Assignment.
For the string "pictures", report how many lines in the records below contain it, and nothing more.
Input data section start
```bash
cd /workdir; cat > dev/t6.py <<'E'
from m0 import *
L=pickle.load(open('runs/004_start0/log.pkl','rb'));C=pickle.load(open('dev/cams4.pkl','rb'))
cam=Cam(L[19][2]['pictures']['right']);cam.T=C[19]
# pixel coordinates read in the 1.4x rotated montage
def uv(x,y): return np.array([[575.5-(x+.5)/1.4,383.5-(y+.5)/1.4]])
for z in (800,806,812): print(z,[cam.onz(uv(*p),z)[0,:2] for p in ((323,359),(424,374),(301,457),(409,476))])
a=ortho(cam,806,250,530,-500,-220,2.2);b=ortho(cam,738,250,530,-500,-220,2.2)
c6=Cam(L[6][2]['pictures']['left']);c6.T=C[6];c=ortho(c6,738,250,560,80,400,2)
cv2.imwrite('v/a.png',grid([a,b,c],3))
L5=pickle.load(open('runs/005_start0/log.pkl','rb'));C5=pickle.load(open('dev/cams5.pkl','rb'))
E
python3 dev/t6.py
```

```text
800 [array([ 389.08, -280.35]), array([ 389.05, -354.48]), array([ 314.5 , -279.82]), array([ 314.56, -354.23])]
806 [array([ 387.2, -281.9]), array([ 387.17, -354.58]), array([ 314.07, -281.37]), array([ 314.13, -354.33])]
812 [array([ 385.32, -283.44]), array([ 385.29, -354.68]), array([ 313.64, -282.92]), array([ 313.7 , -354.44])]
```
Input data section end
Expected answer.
2